1 Week After Retreat
- After action review with planning team
- Create feedback surveys for retreats, sevadars, and guest speakers
- Thank you email to everyone
- Feedback survey
- Share post-retreat materials (like notes and recordings)
- Pay guest speakers
- Write articles on each workshop and publish recap on website
- Share survey
- Share feedback with guest speakers
Lessons Learned
- Be mindful of not being USA centric
- Obtain permission to record (and subsequently share) sessions from each guest speaker and disclose which sessions will be recorded to retraters prior to the session.
- Obtain permission to screenshot sessions (and subsequently share) from each guest speaker.
- Clear, frequent, and transparent communication with retreaters, guest speakers, and sevadars is appreciated.
- Give trigger warnings (if applicable) at the beginning of each session.
- Be mindful not to use gendered or Judeo-Christian language.
- Create your own Gurbani interpretations (vs copying straight from SikhiToTheMax) so you can edit words like “He” or “Lord”

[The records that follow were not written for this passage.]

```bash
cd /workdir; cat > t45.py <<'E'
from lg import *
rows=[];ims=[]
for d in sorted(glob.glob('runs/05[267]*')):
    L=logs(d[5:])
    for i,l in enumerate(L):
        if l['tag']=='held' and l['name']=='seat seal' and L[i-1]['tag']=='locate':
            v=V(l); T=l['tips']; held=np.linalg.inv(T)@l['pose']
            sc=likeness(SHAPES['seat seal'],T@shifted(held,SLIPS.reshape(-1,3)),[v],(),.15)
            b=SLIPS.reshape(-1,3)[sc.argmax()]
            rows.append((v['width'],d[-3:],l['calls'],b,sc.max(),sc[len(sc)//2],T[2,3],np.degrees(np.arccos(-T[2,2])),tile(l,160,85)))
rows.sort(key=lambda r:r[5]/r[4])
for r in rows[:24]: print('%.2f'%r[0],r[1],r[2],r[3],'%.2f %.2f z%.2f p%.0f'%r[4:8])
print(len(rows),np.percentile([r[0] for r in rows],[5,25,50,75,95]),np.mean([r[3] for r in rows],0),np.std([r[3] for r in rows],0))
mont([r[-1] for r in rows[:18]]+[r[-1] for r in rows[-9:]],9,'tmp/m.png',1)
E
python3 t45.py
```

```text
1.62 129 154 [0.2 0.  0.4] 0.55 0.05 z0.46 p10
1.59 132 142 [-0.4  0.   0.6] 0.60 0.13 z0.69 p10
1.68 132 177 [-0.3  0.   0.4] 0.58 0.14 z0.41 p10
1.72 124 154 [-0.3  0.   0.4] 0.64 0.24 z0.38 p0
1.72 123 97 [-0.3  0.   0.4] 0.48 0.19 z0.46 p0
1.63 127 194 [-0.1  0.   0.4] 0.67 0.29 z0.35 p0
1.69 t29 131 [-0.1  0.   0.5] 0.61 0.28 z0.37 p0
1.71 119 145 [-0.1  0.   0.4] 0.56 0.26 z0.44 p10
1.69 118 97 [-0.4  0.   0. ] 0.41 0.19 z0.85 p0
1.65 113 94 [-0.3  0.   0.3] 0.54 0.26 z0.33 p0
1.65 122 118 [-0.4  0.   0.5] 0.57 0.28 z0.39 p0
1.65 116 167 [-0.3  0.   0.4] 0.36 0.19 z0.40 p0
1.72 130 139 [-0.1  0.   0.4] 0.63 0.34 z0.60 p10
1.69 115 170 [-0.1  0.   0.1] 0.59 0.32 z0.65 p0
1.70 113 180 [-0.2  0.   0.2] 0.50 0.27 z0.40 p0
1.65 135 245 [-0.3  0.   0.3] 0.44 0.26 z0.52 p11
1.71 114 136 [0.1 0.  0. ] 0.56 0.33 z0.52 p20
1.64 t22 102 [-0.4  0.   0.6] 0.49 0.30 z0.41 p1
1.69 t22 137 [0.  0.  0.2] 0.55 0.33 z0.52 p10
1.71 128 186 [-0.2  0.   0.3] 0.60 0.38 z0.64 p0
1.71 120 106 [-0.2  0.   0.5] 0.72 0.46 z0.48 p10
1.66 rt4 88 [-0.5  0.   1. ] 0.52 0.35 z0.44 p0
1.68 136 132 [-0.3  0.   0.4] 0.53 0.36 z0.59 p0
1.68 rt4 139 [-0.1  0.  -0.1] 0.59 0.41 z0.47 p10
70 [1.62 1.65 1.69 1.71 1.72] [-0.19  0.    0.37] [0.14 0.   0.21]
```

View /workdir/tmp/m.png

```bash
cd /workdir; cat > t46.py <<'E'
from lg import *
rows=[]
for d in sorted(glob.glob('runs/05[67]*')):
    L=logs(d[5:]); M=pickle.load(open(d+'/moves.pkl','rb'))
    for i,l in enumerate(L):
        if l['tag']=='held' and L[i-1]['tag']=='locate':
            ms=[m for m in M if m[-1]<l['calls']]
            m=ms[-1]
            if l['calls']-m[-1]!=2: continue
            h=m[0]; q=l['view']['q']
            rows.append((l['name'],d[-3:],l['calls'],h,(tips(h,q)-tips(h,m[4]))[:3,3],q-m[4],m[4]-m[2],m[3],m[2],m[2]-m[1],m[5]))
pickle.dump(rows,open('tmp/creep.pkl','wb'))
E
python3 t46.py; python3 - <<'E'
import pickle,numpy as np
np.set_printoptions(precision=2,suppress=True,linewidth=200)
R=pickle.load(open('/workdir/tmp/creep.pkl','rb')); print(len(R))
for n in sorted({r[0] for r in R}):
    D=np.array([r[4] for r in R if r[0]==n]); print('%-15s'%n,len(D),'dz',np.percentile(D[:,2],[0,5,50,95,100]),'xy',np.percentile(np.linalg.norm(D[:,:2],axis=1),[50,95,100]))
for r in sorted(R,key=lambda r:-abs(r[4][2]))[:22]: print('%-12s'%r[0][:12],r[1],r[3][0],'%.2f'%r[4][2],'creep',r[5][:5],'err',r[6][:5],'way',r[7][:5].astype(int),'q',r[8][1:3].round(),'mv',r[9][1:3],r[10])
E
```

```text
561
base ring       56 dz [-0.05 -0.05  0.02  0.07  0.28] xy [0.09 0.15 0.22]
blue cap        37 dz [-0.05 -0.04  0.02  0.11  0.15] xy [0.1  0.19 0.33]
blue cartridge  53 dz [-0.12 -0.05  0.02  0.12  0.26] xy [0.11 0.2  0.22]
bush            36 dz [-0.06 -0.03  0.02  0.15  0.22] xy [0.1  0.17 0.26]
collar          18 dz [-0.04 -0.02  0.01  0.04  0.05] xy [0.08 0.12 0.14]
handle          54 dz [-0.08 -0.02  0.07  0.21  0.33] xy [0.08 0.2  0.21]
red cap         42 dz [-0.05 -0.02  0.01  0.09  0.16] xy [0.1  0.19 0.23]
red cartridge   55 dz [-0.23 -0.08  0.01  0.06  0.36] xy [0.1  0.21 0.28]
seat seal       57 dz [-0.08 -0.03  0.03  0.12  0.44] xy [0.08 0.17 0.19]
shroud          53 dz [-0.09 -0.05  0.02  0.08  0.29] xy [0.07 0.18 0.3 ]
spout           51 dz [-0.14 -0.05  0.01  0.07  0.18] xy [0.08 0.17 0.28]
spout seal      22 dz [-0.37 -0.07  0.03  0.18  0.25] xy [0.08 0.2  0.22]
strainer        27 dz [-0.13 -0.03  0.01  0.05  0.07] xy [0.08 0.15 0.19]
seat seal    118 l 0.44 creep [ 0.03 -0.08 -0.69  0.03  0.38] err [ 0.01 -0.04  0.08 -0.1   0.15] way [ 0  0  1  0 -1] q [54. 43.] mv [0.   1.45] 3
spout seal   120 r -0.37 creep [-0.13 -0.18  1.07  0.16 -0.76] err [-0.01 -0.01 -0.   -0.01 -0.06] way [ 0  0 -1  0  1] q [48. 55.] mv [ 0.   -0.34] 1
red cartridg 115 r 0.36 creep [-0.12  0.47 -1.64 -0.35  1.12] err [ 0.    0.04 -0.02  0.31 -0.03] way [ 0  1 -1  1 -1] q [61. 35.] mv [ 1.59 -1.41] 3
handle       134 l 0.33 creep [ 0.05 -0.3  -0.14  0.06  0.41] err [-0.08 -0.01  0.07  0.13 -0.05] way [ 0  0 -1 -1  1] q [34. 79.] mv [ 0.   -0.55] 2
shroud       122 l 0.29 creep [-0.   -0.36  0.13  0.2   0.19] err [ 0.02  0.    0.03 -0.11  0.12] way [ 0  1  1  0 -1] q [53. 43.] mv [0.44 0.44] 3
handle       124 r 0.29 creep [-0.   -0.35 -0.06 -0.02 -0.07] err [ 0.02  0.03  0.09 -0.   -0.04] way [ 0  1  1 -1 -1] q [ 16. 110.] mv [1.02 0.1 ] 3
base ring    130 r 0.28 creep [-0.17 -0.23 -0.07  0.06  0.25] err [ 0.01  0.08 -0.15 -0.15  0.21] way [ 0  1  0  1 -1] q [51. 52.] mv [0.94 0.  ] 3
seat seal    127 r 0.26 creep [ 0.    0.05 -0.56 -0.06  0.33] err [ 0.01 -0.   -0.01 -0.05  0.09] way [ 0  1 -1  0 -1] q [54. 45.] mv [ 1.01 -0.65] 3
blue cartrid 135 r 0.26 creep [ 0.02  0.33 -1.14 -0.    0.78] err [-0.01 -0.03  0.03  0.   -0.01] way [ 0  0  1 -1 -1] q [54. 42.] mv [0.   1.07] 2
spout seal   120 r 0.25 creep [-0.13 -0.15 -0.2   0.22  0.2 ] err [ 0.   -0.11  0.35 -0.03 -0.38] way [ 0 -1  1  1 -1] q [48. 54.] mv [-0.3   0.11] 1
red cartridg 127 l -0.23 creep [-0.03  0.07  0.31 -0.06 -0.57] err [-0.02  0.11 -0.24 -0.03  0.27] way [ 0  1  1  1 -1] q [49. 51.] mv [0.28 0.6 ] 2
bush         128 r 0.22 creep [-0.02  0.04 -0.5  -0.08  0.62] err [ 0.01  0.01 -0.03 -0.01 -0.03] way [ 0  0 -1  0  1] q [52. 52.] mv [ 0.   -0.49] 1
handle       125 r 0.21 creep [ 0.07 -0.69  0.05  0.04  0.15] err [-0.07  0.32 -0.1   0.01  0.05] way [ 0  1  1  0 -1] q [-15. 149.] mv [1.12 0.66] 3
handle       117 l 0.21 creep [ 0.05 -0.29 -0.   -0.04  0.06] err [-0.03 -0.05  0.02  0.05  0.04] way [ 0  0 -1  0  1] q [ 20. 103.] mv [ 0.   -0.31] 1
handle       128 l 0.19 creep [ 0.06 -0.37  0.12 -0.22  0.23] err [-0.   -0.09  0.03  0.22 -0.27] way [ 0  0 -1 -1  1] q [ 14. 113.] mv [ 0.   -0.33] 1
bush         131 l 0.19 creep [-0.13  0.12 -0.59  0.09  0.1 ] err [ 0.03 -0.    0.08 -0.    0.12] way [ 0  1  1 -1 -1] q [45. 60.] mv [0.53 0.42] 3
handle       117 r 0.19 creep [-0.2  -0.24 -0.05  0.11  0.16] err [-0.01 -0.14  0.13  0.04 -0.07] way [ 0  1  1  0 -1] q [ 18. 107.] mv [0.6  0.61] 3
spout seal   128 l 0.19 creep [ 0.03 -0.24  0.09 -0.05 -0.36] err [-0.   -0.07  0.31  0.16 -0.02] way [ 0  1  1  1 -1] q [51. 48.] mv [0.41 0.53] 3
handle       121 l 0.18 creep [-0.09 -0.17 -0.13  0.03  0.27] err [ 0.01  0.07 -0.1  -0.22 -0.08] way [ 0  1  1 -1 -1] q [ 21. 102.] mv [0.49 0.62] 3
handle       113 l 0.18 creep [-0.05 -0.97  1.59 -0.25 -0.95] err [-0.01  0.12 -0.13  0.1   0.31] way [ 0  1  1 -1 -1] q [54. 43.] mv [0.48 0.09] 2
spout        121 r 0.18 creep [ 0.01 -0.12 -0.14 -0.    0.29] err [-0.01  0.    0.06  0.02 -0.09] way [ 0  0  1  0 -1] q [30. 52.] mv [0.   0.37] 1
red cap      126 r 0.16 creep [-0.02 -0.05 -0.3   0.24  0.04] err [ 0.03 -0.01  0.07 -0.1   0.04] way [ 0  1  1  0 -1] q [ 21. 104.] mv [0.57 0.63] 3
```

- Re. Zoom Breakout Rooms –
- Using name and emails, we predetermined breakout rooms based on age. Thus one of our sevadars had to manually put people in these breakout rooms. We wanted these groups to be consistent throughout the retreat so people could build relationships. If you want random groups, then Zoom has a feature to do this automatically.
- Age Groups
- We got feedback that some people liked that it was all ages while others felt like we weren’t able to cater the material well enough to address the varying life stages.
- All women over the age of 25/30 (those who have aged out of traditional camps) loved being included.
- Registration
- We asked people from the same house to register separately so we could put them in their own breakout rooms. So, each person would need a unique way to join Zoom (ie not sharing a laptop unless they were okay being in the same breakout room).
- Waiting rooms
- To prevent any trolls from entering, we put everyone in the Zoom waiting room before admitting them into the session. Thus, it is important that people’s Zoom usernames are the same as what they registered with, otherwise we don’t know if they are a legit retreater or an intruder. This can be challenging if people are using a nickname, a family Zoom account, or their partner’s account. Communicate this with retreaters.